The Midland Railway's Gloucester & Berkeley New Docks branch, from Berkeley Road station to the docks at Sharpness, was authorised in 1872. On the same day, the Severn Bridge Railway was authorised, which would connect the Berkeley branch to the Severn and Wye Railway and Great Western Railway (GWR) at . The branch line was opened to freight traffic in August 1875 with passenger services starting a year later. The station opened for passengers on 1 August 1876.

Before the branch line was built, Berkeley had been served by Berkeley Road, which was originally called "Dursley and Berkeley Road" and opened in 1844. It was two miles east of the town. Berkeley station was marginally more convenient: about a mile north of the town.

The Sharpness branch became a through-route from 1879 with the opening of the Severn Railway Bridge, connecting Sharpness with the Forest of Dean side of the Severn Estuary and enabling through services between Berkeley Road and Lydney Town railway station, some of which ran on to Lydbrook. Children from Berkeley attending school in Lydney were among the passengers.

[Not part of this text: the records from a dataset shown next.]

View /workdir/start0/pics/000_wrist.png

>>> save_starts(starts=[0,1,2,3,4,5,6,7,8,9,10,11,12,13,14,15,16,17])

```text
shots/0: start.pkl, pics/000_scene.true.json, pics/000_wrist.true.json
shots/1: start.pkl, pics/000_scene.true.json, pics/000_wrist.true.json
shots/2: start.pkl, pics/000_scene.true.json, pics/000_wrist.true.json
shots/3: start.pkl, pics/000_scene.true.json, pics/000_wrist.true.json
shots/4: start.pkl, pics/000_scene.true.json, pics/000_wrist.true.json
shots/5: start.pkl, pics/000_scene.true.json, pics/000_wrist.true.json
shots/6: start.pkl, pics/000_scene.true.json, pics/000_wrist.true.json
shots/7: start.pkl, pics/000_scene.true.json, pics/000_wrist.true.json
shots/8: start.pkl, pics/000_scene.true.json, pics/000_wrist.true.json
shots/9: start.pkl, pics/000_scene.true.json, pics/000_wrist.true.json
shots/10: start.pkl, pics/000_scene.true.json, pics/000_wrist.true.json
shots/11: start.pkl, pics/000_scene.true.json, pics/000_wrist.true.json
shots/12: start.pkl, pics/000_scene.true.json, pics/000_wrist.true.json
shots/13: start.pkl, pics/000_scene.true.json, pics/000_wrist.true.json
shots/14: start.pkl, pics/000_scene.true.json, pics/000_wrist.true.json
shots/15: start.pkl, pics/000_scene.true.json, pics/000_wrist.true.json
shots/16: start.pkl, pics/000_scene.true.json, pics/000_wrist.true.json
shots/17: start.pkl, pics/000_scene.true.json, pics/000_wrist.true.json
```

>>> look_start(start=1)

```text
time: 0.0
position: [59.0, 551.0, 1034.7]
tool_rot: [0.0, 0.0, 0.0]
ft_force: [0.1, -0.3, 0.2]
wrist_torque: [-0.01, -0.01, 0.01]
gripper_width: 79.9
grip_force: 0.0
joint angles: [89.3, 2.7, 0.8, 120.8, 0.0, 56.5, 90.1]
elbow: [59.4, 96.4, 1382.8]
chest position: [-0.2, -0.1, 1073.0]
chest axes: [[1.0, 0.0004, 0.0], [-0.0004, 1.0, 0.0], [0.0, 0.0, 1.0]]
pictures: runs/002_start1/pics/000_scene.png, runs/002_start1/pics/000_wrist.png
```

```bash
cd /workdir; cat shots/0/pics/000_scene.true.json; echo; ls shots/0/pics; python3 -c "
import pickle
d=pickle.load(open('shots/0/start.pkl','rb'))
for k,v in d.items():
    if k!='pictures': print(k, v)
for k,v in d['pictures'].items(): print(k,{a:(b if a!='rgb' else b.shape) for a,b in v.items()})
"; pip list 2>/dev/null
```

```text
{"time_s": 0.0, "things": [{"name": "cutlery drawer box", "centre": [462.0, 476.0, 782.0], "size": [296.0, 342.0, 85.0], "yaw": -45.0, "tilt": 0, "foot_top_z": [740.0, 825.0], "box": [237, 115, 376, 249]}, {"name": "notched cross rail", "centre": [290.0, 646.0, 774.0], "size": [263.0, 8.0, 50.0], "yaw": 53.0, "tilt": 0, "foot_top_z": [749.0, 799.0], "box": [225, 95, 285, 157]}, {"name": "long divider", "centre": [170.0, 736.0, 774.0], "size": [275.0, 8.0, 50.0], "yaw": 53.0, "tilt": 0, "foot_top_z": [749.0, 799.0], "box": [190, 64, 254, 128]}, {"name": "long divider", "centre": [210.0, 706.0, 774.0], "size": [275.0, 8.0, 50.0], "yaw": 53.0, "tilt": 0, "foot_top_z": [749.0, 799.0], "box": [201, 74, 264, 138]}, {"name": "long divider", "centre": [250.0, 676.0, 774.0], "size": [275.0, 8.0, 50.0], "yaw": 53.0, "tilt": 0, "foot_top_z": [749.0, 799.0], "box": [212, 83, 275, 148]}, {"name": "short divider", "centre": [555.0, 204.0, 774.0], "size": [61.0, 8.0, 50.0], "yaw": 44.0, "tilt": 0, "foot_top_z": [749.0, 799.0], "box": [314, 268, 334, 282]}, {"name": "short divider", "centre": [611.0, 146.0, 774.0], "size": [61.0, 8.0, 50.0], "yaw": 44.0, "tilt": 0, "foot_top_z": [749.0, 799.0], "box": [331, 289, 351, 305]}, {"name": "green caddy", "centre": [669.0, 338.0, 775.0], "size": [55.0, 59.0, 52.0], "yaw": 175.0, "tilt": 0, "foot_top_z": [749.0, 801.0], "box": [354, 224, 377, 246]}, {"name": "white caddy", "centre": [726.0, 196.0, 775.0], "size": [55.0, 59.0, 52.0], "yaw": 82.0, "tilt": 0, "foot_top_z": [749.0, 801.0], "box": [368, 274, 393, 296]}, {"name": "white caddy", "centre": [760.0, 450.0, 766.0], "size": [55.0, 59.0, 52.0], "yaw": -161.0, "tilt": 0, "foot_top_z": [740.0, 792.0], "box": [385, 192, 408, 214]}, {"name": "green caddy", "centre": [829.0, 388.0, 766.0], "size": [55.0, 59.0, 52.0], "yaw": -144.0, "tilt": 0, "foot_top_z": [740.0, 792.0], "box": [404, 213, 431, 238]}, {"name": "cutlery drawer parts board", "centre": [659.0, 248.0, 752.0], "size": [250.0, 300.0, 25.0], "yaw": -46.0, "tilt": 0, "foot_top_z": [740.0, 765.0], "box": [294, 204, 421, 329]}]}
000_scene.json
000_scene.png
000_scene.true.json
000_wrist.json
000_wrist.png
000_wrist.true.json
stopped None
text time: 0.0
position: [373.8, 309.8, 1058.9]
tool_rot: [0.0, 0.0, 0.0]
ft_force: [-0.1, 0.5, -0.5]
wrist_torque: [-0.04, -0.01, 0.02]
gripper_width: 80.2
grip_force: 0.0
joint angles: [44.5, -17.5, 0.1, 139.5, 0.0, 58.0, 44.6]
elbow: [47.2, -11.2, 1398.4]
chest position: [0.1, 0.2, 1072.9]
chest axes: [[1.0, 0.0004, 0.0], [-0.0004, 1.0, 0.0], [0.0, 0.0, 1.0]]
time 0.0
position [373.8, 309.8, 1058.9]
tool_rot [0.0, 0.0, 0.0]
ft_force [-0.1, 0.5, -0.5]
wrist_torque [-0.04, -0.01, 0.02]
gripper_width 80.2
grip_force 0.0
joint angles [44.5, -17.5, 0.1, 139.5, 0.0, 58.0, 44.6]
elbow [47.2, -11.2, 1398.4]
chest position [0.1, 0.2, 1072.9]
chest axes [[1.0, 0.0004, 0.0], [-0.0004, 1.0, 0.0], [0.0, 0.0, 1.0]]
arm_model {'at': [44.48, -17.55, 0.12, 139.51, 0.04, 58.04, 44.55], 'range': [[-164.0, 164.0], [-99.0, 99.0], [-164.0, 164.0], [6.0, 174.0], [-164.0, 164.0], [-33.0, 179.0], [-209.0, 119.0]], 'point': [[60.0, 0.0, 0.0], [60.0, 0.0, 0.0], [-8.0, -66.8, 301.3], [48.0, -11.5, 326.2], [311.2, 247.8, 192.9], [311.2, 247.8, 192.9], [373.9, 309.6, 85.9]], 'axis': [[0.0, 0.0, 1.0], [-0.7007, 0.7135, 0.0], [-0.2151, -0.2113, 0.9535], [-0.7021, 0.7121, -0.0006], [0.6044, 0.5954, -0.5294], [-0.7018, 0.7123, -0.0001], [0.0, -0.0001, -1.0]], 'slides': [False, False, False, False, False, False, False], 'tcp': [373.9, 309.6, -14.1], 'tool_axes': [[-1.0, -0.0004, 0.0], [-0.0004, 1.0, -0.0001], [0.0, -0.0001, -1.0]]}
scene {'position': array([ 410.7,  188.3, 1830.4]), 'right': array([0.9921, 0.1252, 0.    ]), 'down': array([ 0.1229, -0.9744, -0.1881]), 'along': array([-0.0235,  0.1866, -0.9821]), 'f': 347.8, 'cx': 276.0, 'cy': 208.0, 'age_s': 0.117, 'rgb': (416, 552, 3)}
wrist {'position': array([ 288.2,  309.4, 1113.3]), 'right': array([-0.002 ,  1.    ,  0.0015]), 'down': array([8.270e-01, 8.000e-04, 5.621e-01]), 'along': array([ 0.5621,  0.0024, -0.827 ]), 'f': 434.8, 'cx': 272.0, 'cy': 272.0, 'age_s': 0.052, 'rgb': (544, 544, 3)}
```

Upon the opening of the Severn Bridge on 17 October 1879, the Severn Bridge Railway amalgamated with the Severn & Wye Railway, to form the Severn & Wye & Severn Bridge Railway. This got into financial difficulties in 1883, and on 1 July 1894, was sold jointly to the GWR and MR; the Sharpness branch was transferred to the joint committee at the same time.

The branch line was double track and the station building, built of brick, was on the down platform. There was a goods shed and a small goods yard just before the station on the line in from Berkeley Road. The line was later singled and the up platform (for trains towards Berkeley Road) was then redundant.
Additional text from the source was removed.